Peter Wittig, Germany’s ambassador to the US, wouldn’t rule out an extension and said a nuclear deal could lead to better relations between Iran and world powers on regional crises in Syria and Lebanon.

“If these negotiations fail, there won’t be any winners,” Wittig told reporters in Washington.

In Paris, Kerry will meet Saudi Foreign Minister Saud Al Faisal and French Foreign Minister Laurent Fabius. Those meetings are key because French objections last year delayed the adoption of an interim agreement by several weeks, and Saudi Arabia remains deeply concerned about the potential for its arch-rival Iran to win concessions from the West.

The Obama administration also is trying to satisfy the concerns of Republican and many Democratic lawmakers at home.

Republican senators sent a letter to the White House on Wednesday urging the administration against trying to circumvent Congress in any deal with Iran. “Unless the White House genuinely engages with Congress, we see no way that any agreement consisting of your administration’s current proposals to Iran will endure,” said the letter, which was signed by all 45 Senate Republicans.

In a twist, many in Congress who previously opposed further extensions of talks with Iran now see that route as a preferable to an agreement that doesn’t do enough to cut off possible Iranian pathways toward a nuclear bomb.

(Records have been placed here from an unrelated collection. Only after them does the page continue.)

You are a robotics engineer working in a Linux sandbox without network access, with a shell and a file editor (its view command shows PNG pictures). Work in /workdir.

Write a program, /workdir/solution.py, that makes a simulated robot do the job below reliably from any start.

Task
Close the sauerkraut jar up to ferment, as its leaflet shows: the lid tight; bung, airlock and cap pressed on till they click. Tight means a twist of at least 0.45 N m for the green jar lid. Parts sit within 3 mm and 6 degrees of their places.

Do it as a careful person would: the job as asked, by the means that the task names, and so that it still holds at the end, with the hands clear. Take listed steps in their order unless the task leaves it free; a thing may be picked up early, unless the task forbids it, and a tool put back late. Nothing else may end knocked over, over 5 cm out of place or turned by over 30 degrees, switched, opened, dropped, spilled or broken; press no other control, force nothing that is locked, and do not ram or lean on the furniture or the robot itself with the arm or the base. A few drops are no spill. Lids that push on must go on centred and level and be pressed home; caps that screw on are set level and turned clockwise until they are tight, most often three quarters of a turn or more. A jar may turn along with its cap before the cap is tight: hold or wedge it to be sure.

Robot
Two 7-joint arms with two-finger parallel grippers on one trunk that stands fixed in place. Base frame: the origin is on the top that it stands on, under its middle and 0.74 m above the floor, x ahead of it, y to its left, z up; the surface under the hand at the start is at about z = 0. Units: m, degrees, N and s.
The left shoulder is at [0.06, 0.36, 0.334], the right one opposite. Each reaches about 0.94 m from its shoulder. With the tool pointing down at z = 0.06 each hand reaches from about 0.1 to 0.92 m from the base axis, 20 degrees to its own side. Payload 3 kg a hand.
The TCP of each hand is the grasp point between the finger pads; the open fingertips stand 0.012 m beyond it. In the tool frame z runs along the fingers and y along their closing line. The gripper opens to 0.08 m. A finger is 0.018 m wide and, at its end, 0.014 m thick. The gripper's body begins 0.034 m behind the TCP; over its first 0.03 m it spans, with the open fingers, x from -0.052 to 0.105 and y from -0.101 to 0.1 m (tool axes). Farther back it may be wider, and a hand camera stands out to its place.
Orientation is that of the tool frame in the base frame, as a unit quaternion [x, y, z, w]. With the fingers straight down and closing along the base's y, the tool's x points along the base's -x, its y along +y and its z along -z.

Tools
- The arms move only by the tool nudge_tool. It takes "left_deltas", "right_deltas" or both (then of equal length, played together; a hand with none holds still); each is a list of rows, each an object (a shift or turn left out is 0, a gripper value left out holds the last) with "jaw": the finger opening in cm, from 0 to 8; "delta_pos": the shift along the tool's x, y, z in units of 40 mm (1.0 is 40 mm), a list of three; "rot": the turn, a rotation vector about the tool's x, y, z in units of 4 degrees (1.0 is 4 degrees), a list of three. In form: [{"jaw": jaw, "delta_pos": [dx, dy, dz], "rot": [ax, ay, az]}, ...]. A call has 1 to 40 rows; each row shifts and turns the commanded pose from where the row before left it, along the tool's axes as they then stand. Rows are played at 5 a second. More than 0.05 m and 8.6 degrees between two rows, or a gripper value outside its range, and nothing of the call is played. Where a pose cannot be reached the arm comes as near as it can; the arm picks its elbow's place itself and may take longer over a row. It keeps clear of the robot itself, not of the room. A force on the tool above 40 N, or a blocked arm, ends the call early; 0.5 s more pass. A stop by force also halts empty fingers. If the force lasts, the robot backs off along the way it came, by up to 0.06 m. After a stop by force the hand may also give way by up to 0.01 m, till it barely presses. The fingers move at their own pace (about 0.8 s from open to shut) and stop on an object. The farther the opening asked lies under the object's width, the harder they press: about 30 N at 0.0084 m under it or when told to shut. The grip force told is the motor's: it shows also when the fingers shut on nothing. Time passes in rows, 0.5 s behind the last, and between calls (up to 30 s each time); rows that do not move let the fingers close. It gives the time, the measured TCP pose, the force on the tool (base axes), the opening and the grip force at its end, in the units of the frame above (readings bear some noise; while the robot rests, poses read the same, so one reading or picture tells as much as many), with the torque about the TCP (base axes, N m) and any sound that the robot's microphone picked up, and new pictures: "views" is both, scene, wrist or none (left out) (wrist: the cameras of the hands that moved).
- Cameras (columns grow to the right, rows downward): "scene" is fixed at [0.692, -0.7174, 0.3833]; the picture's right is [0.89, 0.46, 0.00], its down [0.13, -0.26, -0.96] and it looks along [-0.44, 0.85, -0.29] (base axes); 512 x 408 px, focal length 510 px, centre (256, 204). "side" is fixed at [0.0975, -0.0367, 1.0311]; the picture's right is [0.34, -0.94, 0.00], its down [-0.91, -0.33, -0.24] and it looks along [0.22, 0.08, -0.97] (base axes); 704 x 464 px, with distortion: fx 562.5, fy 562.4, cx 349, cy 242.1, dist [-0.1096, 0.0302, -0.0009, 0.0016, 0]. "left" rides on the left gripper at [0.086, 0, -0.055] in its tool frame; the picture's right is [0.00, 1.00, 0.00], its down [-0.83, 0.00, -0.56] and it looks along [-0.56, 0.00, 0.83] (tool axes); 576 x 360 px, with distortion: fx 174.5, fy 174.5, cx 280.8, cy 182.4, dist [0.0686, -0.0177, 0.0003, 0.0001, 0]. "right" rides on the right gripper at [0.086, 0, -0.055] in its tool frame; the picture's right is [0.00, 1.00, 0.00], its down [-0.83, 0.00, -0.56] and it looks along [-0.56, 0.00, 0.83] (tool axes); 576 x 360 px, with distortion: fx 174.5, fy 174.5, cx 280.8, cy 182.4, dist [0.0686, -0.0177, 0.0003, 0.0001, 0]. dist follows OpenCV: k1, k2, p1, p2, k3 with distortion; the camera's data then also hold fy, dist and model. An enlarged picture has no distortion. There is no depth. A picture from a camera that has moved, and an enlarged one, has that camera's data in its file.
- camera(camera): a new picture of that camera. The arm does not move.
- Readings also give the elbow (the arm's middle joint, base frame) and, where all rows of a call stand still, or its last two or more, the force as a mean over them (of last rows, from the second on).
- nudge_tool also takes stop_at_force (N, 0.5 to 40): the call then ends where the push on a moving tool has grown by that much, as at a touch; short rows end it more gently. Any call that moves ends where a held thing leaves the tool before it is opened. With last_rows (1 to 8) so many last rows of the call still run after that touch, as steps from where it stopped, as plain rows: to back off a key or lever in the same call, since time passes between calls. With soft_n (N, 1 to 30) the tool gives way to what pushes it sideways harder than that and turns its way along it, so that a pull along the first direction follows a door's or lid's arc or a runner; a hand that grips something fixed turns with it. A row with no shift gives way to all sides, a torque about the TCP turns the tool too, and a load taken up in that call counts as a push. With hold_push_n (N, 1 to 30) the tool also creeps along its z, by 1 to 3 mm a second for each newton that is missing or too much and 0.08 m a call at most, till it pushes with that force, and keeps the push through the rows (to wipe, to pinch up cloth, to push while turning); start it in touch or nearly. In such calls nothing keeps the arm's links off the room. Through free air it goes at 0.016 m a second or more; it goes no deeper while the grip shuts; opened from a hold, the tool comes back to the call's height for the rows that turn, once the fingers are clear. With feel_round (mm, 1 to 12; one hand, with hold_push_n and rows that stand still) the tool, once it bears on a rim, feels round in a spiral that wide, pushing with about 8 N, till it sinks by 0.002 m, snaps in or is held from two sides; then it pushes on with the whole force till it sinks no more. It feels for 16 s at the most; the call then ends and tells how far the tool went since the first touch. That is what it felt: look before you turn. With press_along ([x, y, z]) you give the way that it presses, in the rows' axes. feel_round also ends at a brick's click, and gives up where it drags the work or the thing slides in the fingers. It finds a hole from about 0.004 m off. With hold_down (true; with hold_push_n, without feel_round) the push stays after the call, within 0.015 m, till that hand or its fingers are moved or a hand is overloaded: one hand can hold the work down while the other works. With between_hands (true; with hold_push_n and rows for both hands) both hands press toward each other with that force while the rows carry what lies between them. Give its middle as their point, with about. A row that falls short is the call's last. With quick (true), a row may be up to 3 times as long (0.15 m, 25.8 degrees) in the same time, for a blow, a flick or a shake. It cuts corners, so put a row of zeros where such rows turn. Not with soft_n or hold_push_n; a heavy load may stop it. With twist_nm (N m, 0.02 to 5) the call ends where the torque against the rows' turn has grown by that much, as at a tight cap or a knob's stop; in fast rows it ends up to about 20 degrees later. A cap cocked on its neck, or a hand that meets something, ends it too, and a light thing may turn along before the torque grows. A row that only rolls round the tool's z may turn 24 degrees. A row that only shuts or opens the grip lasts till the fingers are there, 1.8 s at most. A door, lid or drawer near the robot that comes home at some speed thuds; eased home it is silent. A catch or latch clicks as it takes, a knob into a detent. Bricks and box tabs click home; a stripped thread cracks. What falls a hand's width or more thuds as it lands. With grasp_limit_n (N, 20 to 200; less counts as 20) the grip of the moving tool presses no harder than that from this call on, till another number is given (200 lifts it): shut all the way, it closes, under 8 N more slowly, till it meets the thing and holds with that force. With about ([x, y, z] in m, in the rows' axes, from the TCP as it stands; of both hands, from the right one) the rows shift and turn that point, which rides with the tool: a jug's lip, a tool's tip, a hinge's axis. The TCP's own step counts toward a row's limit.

Republicans in particular want more time so that they can attempt to pass new sanctions legislation that would pressure Iran into greater concessions. Their plan is to bring up a package of conditional penalties after January, when they take the majority, according to GOP Senate aides who weren’t authorized to speak publicly on the matter and demanded anonymity.

Some Democrats are on board with that effort, though Obama has threatened to veto any new sanctions threatening the diplomacy.

Even Israel, which has been among the most hostile to the West’s diplomatic overtures toward Tehran, is suggesting it is amenable to an extension. The option would allow time for a better agreement to be negotiated through additional economic sanctions on Iran, a senior Israeli official said.